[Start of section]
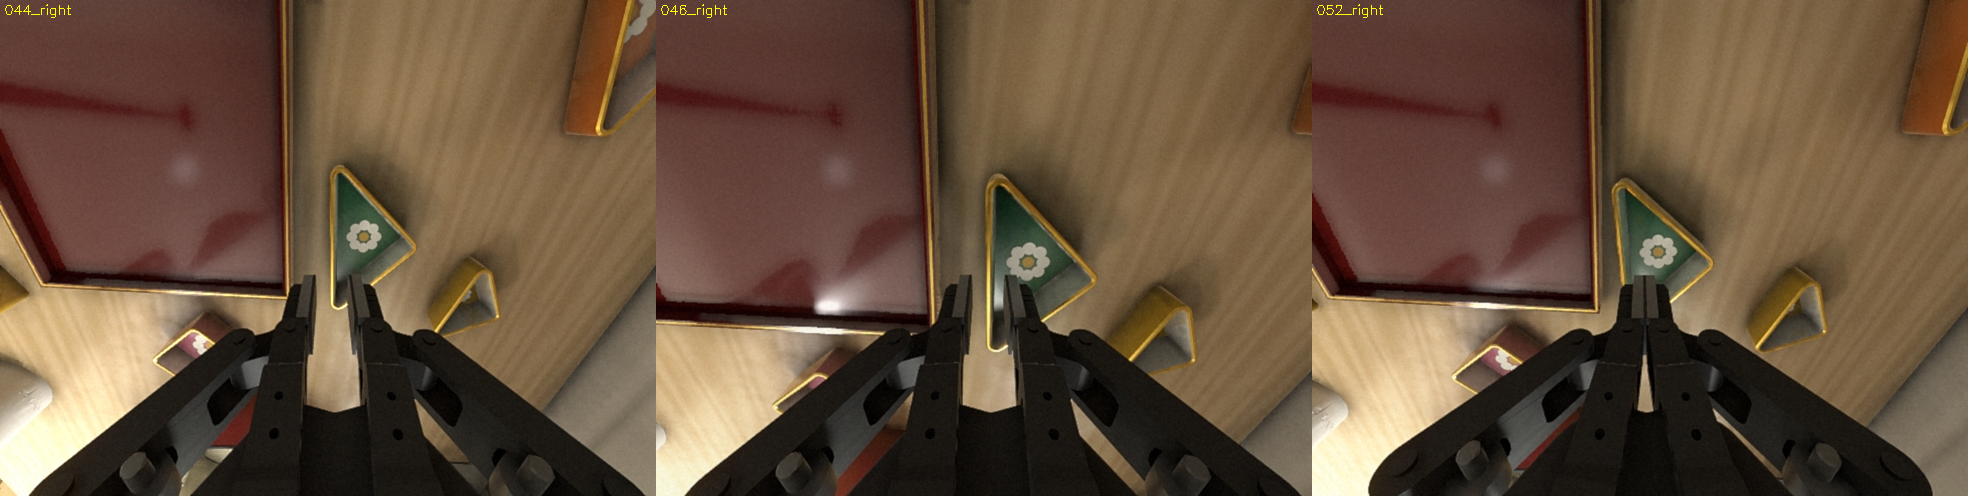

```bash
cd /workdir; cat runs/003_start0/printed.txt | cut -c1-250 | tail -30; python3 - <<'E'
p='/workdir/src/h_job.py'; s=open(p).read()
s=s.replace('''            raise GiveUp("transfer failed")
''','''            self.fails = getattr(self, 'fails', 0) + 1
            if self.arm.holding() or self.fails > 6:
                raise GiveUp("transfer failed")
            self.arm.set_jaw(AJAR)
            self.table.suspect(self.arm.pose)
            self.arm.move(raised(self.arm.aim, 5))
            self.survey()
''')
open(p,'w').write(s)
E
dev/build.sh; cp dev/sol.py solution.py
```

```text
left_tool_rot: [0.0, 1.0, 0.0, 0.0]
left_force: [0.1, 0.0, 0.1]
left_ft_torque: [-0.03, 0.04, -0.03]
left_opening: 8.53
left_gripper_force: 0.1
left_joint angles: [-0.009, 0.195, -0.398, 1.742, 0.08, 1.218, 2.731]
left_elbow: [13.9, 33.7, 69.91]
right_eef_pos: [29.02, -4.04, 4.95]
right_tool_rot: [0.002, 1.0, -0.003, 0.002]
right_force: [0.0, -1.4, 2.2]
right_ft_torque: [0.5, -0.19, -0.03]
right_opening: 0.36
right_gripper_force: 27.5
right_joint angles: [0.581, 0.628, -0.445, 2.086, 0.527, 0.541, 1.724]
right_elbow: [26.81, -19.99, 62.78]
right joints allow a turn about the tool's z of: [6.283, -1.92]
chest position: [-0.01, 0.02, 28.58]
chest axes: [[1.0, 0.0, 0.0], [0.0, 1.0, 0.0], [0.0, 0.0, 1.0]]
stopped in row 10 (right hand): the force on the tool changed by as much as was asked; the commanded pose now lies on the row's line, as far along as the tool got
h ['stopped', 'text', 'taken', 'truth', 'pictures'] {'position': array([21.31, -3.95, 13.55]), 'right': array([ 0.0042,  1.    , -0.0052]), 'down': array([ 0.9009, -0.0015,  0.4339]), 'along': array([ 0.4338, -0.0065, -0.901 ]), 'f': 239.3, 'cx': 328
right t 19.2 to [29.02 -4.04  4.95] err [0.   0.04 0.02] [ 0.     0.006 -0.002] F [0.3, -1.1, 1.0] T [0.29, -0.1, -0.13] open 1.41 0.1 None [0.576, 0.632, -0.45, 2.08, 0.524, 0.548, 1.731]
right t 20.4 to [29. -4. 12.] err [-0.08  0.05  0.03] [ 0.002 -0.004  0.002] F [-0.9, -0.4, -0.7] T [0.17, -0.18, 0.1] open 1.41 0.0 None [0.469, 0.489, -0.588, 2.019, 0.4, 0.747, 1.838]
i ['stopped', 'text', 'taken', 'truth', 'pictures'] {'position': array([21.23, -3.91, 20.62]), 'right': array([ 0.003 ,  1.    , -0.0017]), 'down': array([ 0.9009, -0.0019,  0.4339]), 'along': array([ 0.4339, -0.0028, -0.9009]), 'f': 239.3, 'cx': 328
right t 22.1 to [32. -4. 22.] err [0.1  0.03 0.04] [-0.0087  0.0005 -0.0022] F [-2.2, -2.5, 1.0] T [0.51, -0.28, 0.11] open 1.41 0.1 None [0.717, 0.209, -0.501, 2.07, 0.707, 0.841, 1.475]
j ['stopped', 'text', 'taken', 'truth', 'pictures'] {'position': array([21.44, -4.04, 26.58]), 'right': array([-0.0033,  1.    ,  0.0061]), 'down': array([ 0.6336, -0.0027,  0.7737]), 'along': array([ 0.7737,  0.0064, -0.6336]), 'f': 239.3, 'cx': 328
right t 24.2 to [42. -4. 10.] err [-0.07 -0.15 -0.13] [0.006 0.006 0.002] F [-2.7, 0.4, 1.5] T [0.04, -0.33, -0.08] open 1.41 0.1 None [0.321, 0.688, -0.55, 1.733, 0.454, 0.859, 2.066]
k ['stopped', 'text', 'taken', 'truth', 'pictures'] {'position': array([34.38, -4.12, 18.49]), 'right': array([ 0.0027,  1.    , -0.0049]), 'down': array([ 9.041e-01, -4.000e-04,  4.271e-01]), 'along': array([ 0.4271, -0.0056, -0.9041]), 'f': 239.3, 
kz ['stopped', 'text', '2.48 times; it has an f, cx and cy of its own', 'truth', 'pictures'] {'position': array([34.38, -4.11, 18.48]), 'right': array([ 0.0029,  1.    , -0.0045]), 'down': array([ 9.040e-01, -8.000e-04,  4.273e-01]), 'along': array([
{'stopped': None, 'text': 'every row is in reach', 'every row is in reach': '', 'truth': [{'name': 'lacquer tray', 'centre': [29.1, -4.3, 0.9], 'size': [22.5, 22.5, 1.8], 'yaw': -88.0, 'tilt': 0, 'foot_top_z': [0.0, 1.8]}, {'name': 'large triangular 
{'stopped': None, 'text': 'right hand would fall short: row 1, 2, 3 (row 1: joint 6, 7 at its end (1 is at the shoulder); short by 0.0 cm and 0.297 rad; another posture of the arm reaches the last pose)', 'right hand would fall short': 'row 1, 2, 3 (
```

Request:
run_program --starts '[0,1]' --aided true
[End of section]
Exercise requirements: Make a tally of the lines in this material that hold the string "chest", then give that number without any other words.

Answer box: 2